Whatever happened to ball valves?

A few years back I read a promotional article about a design group that had developed what was essentially ball valves on a stick to replace valvetrains. After some years of research and design, and some modern ceramics magic, they had built and tested an IC engine using the system and were looking to liscense it.



The idea was that with properly designed rotating ball valves the restrictions to the passage of gasses into and out of the cylinders could be substantially reduced (pulling and pushing through holes instead of past valves), and that the energy lost (expended) constantly squeezing all those valve springs and pushing and pulling all those valvetrain parts back and forth could be used to move the car instead.



It sounded like a great idea and the test results on the prototype engine looked great. They were looking to liscense the technology.



I wonder what happened to that idea.

One of the problems with valves that slide like the ball valve, the sleeve valve, and rotary valve is that they are subject to fouling and binding as coked oil builds up in the clearance spaces. Usually these work quite well until the drive linkage breaks.

These guys had apparently solved these problems with their design and had successfully performed accelerated life testing on prototype engines. This was a legit design firm, not some inventor, so I don’t doubt that it’s a viable solution. My guess is that the cost of manufacturing the system is probably prohibitive. Still, I liked the concept.

Perhaps the problem is simply lack of interest. My musing on the subject certainly didn’t seem to generate any.

I don’t have much knowledge of the ball valve system other than vaguely hearing of it some years ago but the idea is intriguing if the bugs can be worked out.

Recently I heard that GM is deep into or working on releasing an engine with electrical solenoid operated valves. This has been around for a few years but has not been put into production by anyone as far as I know.
Supposedly the test beds are up and running, no valve train noise or power loss, and valve timing can be easily tweaked inside the car with a laptop.

re-inventing the mouse trap.
Like the wankel rotory engine, essentialy a different way of doing the same thing.

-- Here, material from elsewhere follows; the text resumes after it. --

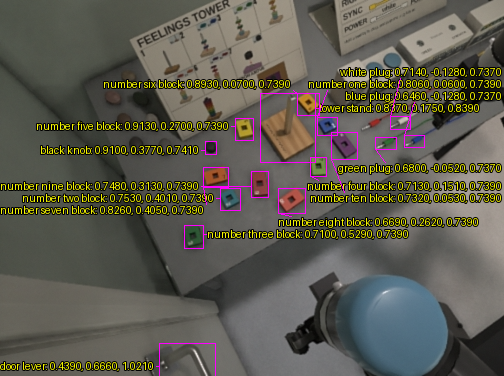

I’ve read about this system too. Early problems were with the valve speeds (solenoid speeds) being incapable of operating fast enough at higher RPMs.

We’ll see where it all goes. If EVs become feisable and coommon, as I suspect they will, it’ll all be moot anyway.

I guess I just like trying new ways of doing things.

Much as multiport fuel injection is just a different way of metering fuel than carburators, and thin film is just a different way of controlling circuits than doped solid-state transistor, and solid state devices were just a different way of controlling circuits that gas tubes, perhaps this different way will be better.

Whenever “good enough” gets into production, and it is reliable, it usually is hard to replace with a more expensive system that requires strange parts or odd castings.

Recently I heard that GM is deep into or working on releasing an engine with electrical solenoid operated valves.

I first read about that idea some 30 years ago in Popular Science. The concept is great. Infinity variable valve timing.

The problem was reliability. Never heard about the speed problem that MB said…But if they can solve these problems then it’s a great idea.